Иетса взбесило равнодушие Крерара, хоть он и не ожидал от него многого. Как будто жители Энсдорфа не люди, а тени на экране!
— Да, это тот самый Петтингер! — отрезал он.
— И этот лейтенант Шлагхаммер, — продолжал Крерар, — разрывающийся между долгом и совестью. Классический тип, классическая ситуация… Непременно нужно драматизировать этот эпизод, эту жену сапожника, которая посмела бросить вызов своему правительству!
Девитт поморщился:
— Вам бы надо работать для кино.
— Всегда стремился, полковник. Но реклама дает больше денег. И доход более верный.

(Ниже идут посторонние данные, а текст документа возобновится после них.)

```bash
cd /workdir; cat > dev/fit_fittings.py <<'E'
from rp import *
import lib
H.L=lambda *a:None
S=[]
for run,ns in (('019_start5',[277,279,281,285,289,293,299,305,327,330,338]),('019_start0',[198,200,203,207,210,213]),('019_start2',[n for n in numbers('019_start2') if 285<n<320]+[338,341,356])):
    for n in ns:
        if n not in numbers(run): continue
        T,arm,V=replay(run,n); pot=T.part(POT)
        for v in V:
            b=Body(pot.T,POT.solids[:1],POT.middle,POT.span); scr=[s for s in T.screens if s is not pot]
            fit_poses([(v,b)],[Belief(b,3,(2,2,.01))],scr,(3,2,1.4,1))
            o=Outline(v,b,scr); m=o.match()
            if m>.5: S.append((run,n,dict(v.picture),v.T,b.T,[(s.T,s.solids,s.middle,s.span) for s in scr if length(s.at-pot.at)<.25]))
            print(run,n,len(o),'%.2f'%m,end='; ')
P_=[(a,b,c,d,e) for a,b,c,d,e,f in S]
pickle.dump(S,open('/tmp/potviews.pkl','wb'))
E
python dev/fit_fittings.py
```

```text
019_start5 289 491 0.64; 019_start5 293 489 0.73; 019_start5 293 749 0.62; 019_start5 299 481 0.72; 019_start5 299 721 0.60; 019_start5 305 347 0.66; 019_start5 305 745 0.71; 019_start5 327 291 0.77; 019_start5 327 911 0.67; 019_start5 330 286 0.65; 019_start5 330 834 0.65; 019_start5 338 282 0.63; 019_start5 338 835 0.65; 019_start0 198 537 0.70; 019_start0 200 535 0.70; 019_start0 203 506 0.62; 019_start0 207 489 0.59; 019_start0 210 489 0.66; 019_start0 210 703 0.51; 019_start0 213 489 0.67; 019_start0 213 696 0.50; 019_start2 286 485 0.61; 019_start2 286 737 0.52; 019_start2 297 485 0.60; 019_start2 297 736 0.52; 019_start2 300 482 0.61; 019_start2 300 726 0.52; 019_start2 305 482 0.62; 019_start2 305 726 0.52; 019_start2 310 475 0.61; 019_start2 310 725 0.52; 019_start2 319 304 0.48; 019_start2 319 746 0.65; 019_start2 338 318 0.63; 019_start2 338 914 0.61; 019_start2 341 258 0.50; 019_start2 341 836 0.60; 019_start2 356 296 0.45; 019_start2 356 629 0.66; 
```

«Они никогда не переменятся, — с досадой подумал Иетс. Они на все смотрят поверхностно, ни к чему не относятся по-настоящему серьезно. А ведь когда-то он и сам был такой же…
Девитт заметил, что Иетс недоволен, и сказал деловитым тоном:
— Я за то, чтобы эта женщина из Энсдорфа говорила, если кто-нибудь из вас подготовит материал. Может быть, Бинг сумеет это сделать. Но я хочу заметить в особенности вам, Иетс! — вы глубоко ошибаетесь, если думаете, что это может спасти людей в шахте.